Malerin aus Bad Neuenahr Innovative Technik führt Wagners Werke jetzt auch nach New York

KREISSTADT · "Glut" harrt blutrot ihrer Entfesselung, rostbraun vibriert eine "Erosion", ocker-gelb sprießt "Wachstum" und blaugrau reift "Die letzte Eiszeit" aus.

 Ein Prosit auf die Kunst: Marliese Wagners Bilderflut kommt aus dem Reagenzglas.

Ein Prosit auf die Kunst: Marliese Wagners Bilderflut kommt aus dem Reagenzglas.

Foto: Ginzler

Die mit Erdgeschichte aufgeladenen Bilder Marliese Wagners fesseln durch Farbqualitäten, Dynamik und unnachahmlich ausdifferenzierte Strukturen. Im Ahrkreis waren sie zuletzt 2005 in der Europäischen Akademie und 2010 im Museum der Kreisstadt zu sehen.

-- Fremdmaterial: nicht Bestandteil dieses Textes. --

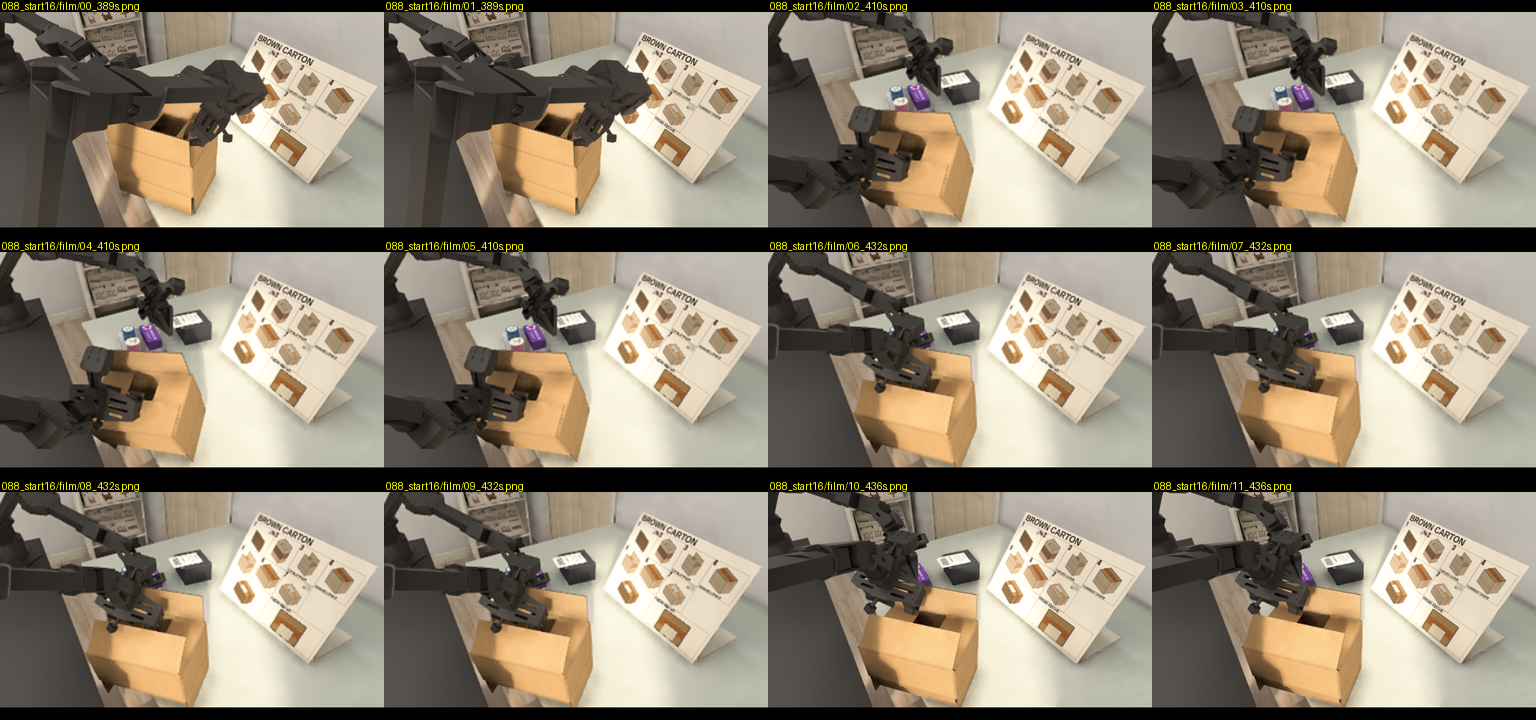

Seit 1976 stellt die Bad Neuenahrer Künstlerin und promovierte Naturwissenschaftlerin, die Chemie und Physik studierte, öffentlich aus. Dreimal beteiligte sie sich an der Rheinland-Pfälzischen Kunstmesse. Ihre Werke wurden in Koblenz, Bonn, Leverkusen, Dresden, München, Berlin und Weimar gezeigt, ebenso wie auf den internationalen Kunstbühnen.

Angetan von Wagners Einzelpräsentation in Paris, lud die Fédération Internationale Culturelle Féminine sie zum Beitritt ein. Mit der achtbaren Künstlerinnen-Vereinigung stellte die Malerin, zugleich Mitglied der Are-Gilde, des Berufsverbandes Bildender Künstler (BBK) und der Arbeitsgemeinschaft Bildender Künstler Mittelrhein (AKM), daraufhin in Bukarest, in einem Museum am Schwarzen Meer und in Istanbul aus. Nun springt ihre Malerei über den großen Teich.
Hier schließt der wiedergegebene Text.